POSO, CS – Kasus hukum yang menjerat Jemi Mama (41), petani asal Desa Bategencu, Kecamatan Lage, Kabupaten Poso, Sulawesi Tengah (Sulteng), memicu perhatian publik. Jemi ditahan polisi atas tuduhan mencuri buah sawit di lahan yang diklaim sebagai miliknya sendiri.

Perkara tersebut kini bergulir di Pengadilan Negeri (PN) Poso dengan agenda sidang eksepsi. Kuasa hukum terdakwa, Yusrin Ichtiawan, menilai kasus ini sebagai bentuk kriminalisasi terhadap masyarakat kecil.

“Klien saya hanya menuntut hak bagi hasil sesuai kesepakatan. Alih-alih mendapat keadilan, dia malah dipenjara. Fakta ini akan kami buktikan di persidangan,” kata Yusrin di Poso, Kamis (11/9/2025).

Yusrin menjelaskan, kasus bermula pada 2010 ketika Jemi memperoleh lahan 15 hektare dari kakek istrinya di Desa Peleru, Kabupaten Morowali Utara, yang kemudian dikembangkan hingga 30 hektare. Pada 2014, PT Nusamas Griya Lestari (NGL) masuk dan menggusur tanaman tanpa izin. Setelah protes, perusahaan membuat kesepakatan bagi hasil 70/30 di Tahun 2016.

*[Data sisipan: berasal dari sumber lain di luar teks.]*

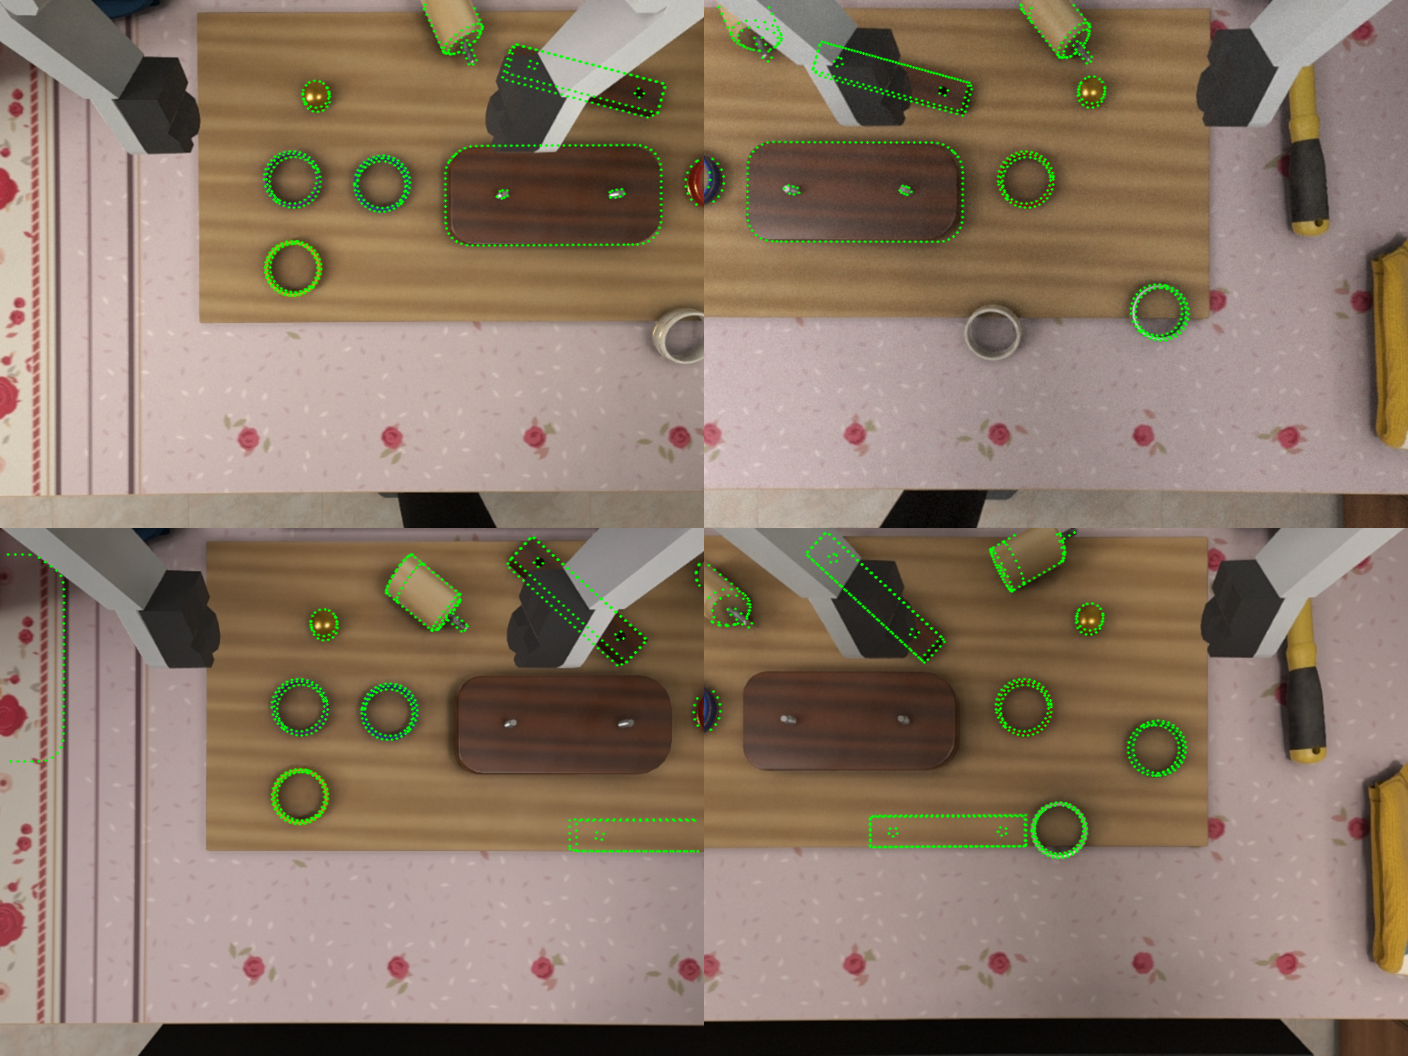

Namun, menurut kuasa hukum lainnya, Hidayat Hasan, pembayaran yang diterima Jemi sangat minim, hanya ratusan ribu rupiah per tahun dan dihitung sebatas 1 hektare. Sejak 2021, pembayaran bahkan terhenti, hingga 2025 baru diterima sebagian.

Merasa dirugikan, Jemi memanen sawit dari lahannya sendiri. Aksi itu justru berujung laporan polisi oleh PT NGL. Ia dituduh mencuri 4,8 ton sawit dan ditahan sejak Mei 2025, kini berstatus terdakwa.

“Sangat ironis, petani memanen hasil di tanahnya sendiri tapi dilaporkan sebagai pencuri. Perkara ini seharusnya masuk ranah perdata, bukan pidana,” ujar Hidayat.

Ia juga menyoroti penerbitan Hak Guna Usaha (HGU) perusahaan di atas lahan plasma yang statusnya belum tuntas.